316
you are viewing a single comment's thread
view the rest of the comments
[-] Chetzemoka@startrek.website 62 points 1 year ago* (last edited 1 year ago)

The rail strike would have had major economy-wide side effects, including people in other industries being laid off and inflation being exacerbated by shortages in basic food, water, gas.

https://www.pbs.org/newshour/economy/looming-rail-strike-would-take-a-major-toll-on-u-s-economy

After averting the strike, the Biden administration continued to pressure and negotiate with rail companies to get the paid sick days that were the sticking point.

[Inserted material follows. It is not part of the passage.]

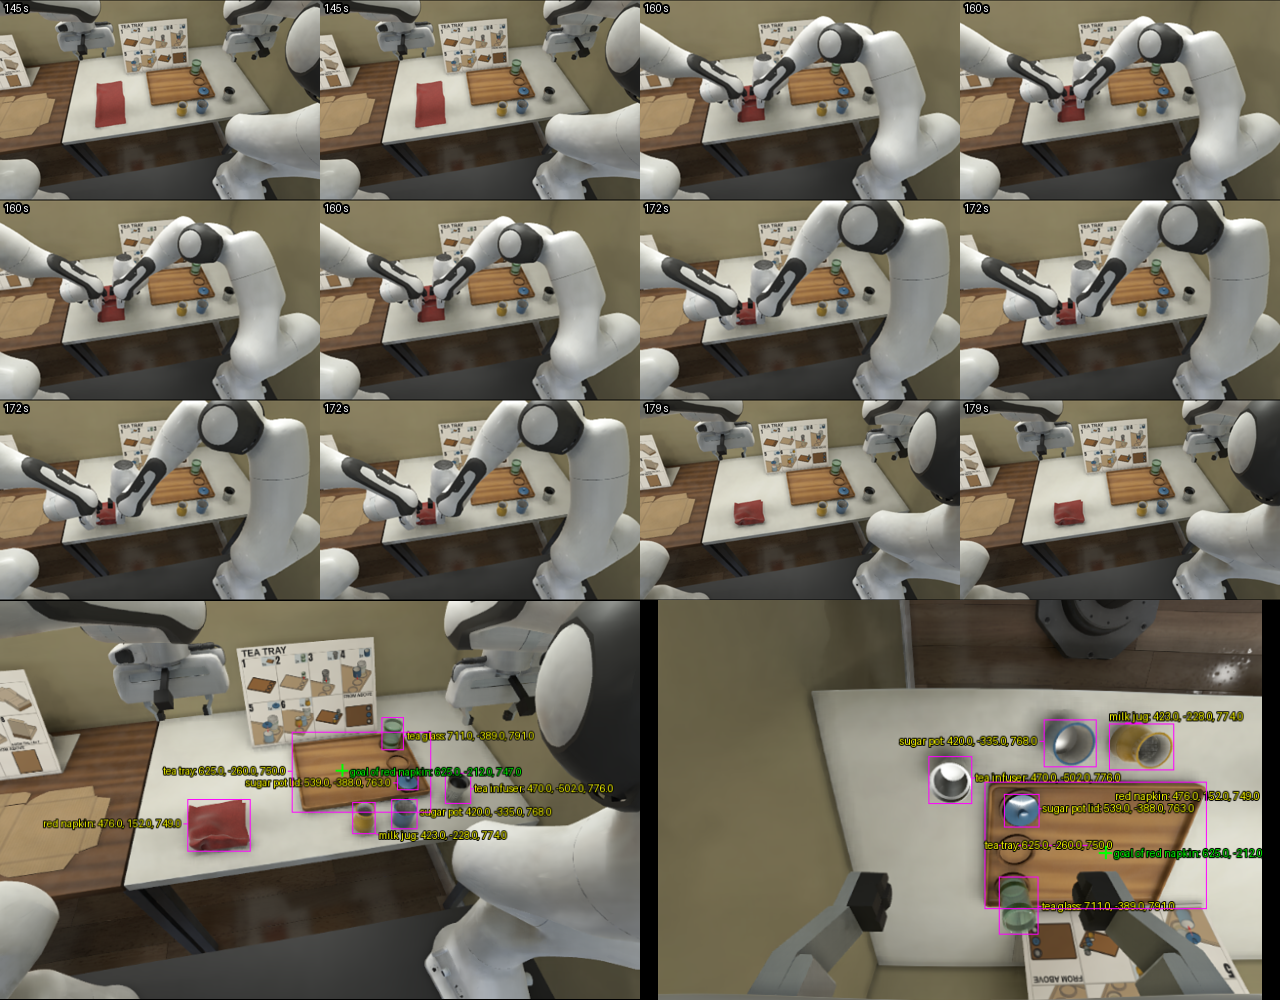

But there's been almost no news coverage about that fact.

"Negotiations with the other labor coalition unions continued toward a Sept. 15 deadline, but when it became obvious that the bargaining parties would not reach consensus by then, Biden asked then-Secretary of Labor Marty Walsh to assemble the sides and reach an acceptable agreement that would head off a national freight rail strike.

On deadline day, the parties reached an agreement on an updated contract that included the biggest wage increases in 47 years. Over the next several weeks, while acknowledging that the agreement was less than perfect, the IBEW and several of its fellow coalition unions voted to ratify the agreement. A handful of others, however, did not, instead threatening a December freight rail strike.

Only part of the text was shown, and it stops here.